When only three days remained before he was to start his long, despairing journey, he was called to the warden's office. As he entered, he stopped, swayed for a second and swooned. Returning to consciousness, he saw above him the tear-stained but happy face of his betrothed, who had searched for him everywhere and had now finally discovered and joined him. On the following day the orthodox priest came to the prison and there, before the circle of the condemned, married this Spartan daughter of the rich merchant to the man who had been deprived of his rights as a citizen and banished to the tundras. Through her marriage with Feklin she lost by her own free will her citizen rights as well and assumed with him the life of banishment, whose full measure of denial and deprivation has never been sensed by anyone that has not spent years in those north Siberian wastes.

They began their wedding journey in a prison car that was to take them eastward, then up over the Ussuri line to Habarovsk, from where, by wagon and on foot, they were to travel to the wild, solitary spot in the Far North which the tribunal of justice had selected for their home. There among the marshes and the forests which rotted in them they were to build their nest and raise their brood to the life which their foster-mother, this Lady Justice, chose for them.
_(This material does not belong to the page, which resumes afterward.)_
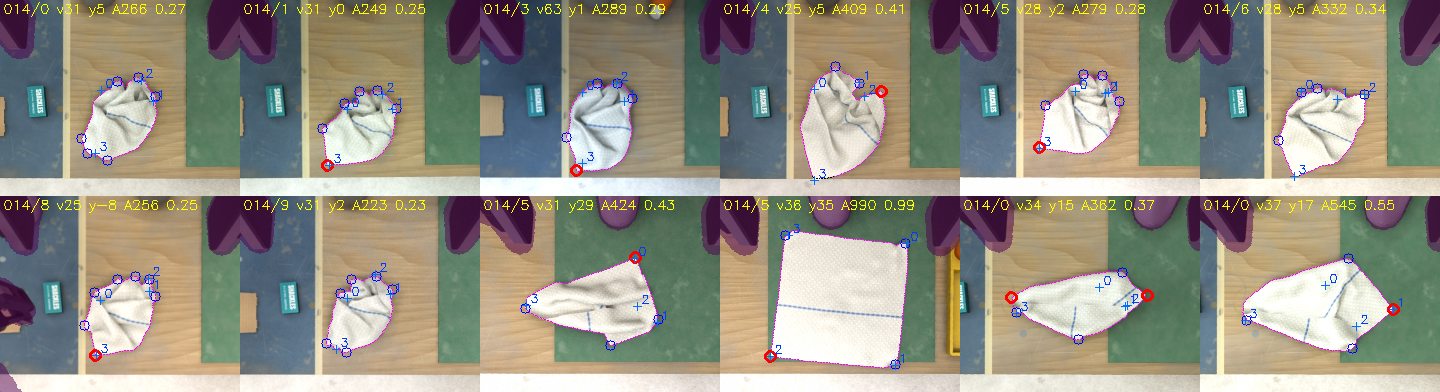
Though their love was powerful and pure and could surely live down the greatest hardships, might not sickness and the all-searching cold of the north invade their poorly built shelter and extinguish their fire and with it the life of these two burning human souls? For a long time the prison could not forget Feklin and his Maria. Often, when the wind roared and blew driving snow against the prison windows, one of the prisoners would sigh and ask with evident emotion in his voice:

"Well, what about Alexei and Maria? Are they still alive?" No answer was possible to this heart-stirring question.